Но она была прелестна и в тихие дни - эта изысканно обставленная и в то же время уютная комната. Здесь лежал турецкий ковер, уже с полвека помнивший петербургские времена дома Карайонов, стояли малахитовые часы - дар императрицы Екатерины, высилось огромное, щедро вызолоченное трюмо, которому надлежало ежедневно заверять прекрасную женщину в том, что она все еще прекрасна. Правда, Виктуар не упускала случая успокоить мать касательно сего важного пункта, но госпожа фон Карайон была достаточно умна, чтобы всякое утро придирчиво вглядываться в свое отображение и самой в том убеждаться. Даже если взгляд ее в эти мгновения и скользил по висевшему над софой портрету господина фон Карайона, во весь рост и с алой орденской лентой через плечо, то каждому, хоть отчасти посвященному в ее домашние обстоятельства, было ясно, что перед внутренним взором госпожи фон Карайон витал иной, более привлекательный образ. Ибо господин фон Карайон, чернявый низкорослый француз, весьма далекий от идеала мужской красоты, кроме своей службы в посольстве да нескольких знатных Карайонов, живших под Бордо,- оба эти обстоятельства преисполняли его гордости - не привнес в их брак ничего значительного.

Пробило одиннадцать часов, сначала на церковной башне, потом в угловой комнате, где обе дамы склонились над пяльцами. Балконная дверь была широко распахнута, ибо дождь хоть и шел всю ночь напролет, но теперь солнце снова сияло на небосклоне и зной стоял такой же, как накануне. Виктуар, подняв глаза от работы, заметила, что по Шарлоттенштрассе в ботфортах и с двумя цветными лентами на шляпе (она всегда шутила, что это «национальные цвета» фон Шаха) шагает его маленький грум.

- Смотри, мамa,- воскликнула Виктуар,- вон идет малыш Нед! И как важно выступает! Право же, его слишком балуют, он уже больше походит на куклу, чем па мальчика. Интересно, что он несет нам?

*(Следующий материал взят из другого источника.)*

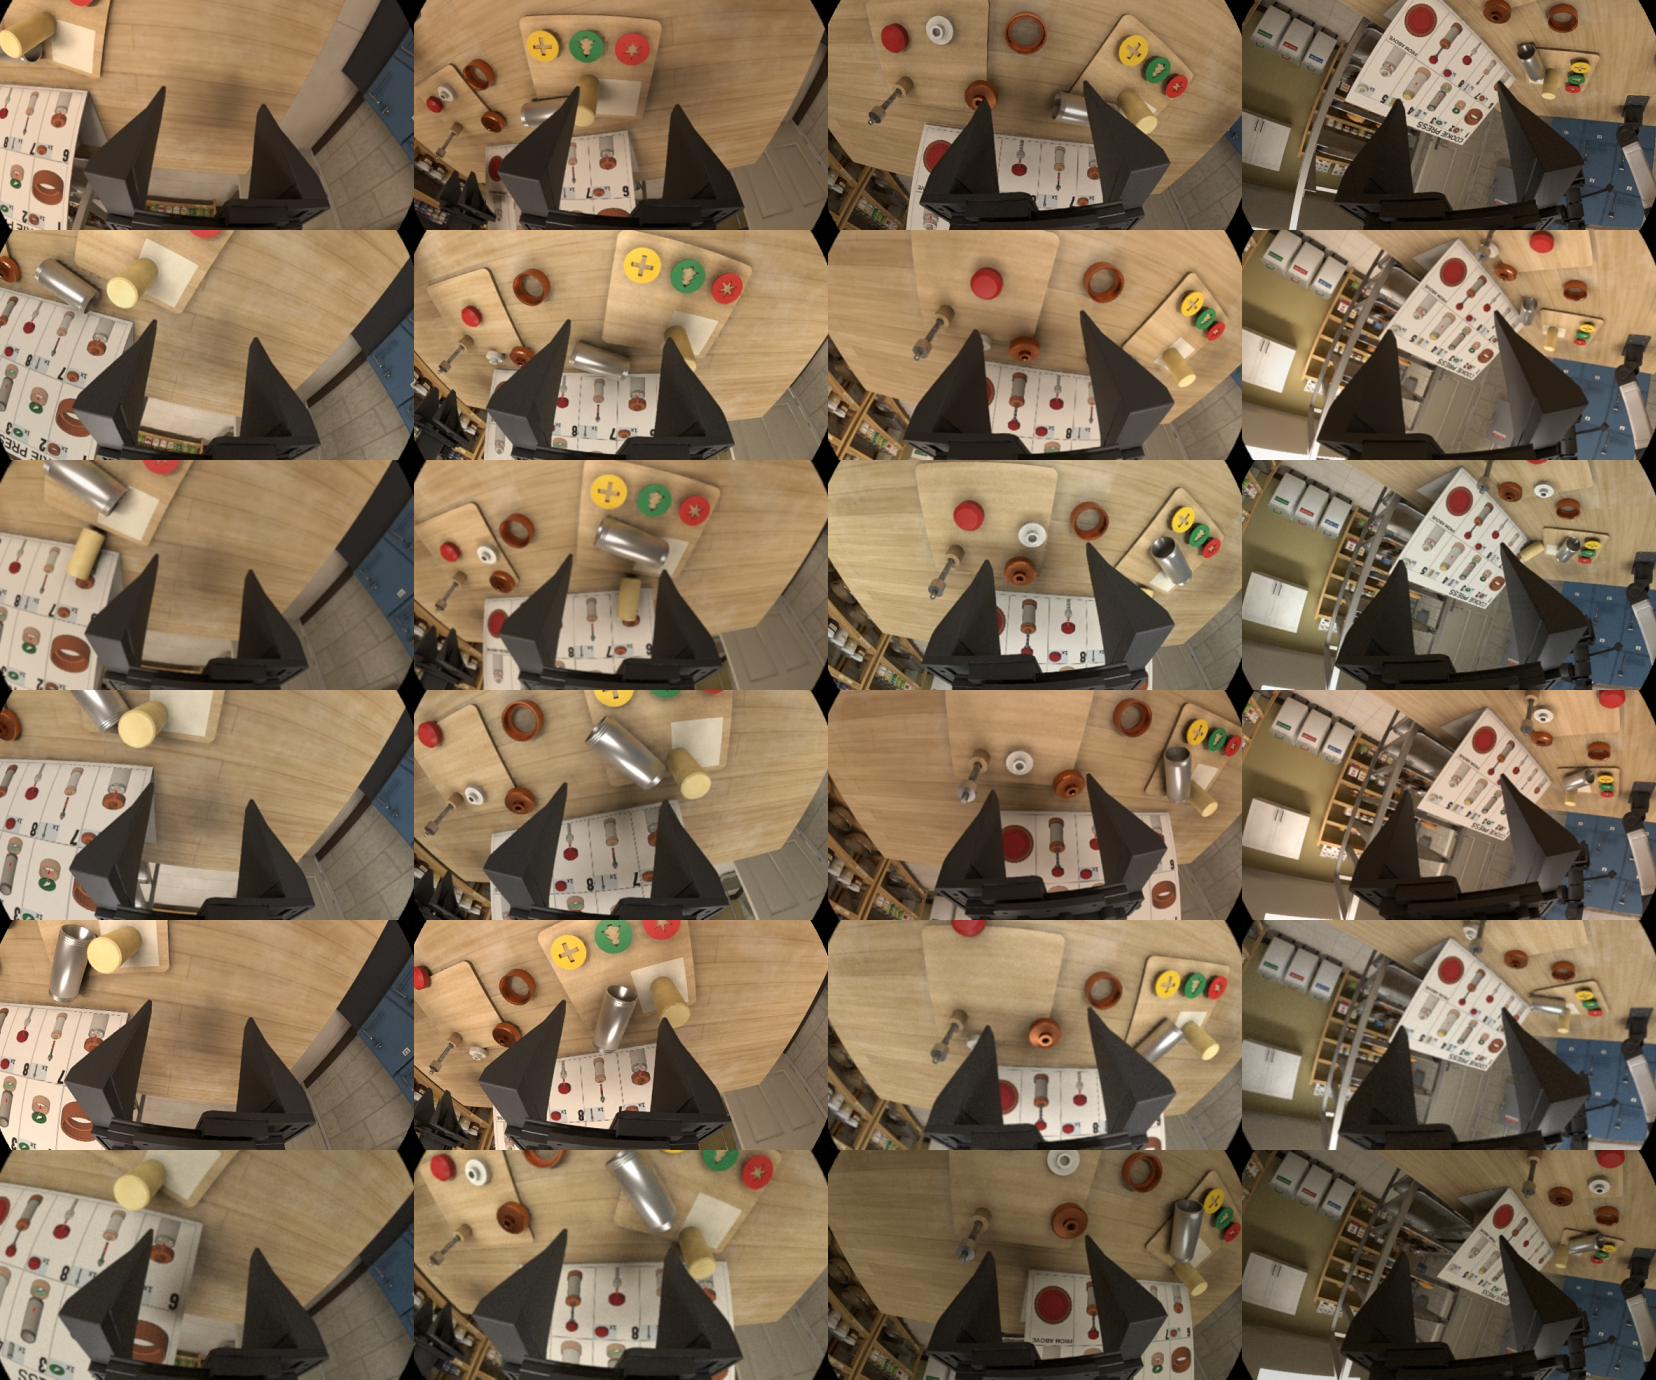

Любопытство ее недолго оставалось неудовлетворенным. Минуту спустя послышался звонок, и старый слуга в гетрах, еще бывший свидетелем величественных петербургских дней, внес на серебряном подносе записку. Виктуар взяла ее. Записка была адресована госпоже фон Карайон.

- Тебе, мамa.

- Прочитай,- сказала та.

- Нет, читай сама, я страшусь секретов.

- Глупышка,- засмеялась мать, разорвала конверт и прочитала: - «Досточтимая сударыня. Дождь, пролившийся ночью, не только прибил пыль на дорогах, но и освежил воздух. Короче говоря, апрель редко дарит таким днем нас, гипербореев. В четыре часа я остановлю свой экипаж у Вашего дома, чтобы повезти Вас и фрейлейн Виктуар на прогулку. Касательно цели таковой - жду Ваших распоряжений. Вы знаете, какое для меня счастье Вам повиноваться. Ответ прошу передать подателю сего. Он уже достаточно понаторел в немецком, чтобы отличить «да» от «нет». С почтительнейшим приветом моей дорогой подруге Виктуар (пусть и она, для верности, черкнет хоть строчку).

Преданный Вам Шах».

- Какой же ответ мы дадим, Виктуар?

- Но ты же не всерьез это спрашиваешь, мамa.

- Ну, значит, «да».

Между тем Виктуар уселась за свой письменный стол, перо ее уже выводило: «Приглашение принято с радостью, хотя цель покуда еще темна. Но в решающий момент мы, надо думать, сумеем сделать правильный выбор».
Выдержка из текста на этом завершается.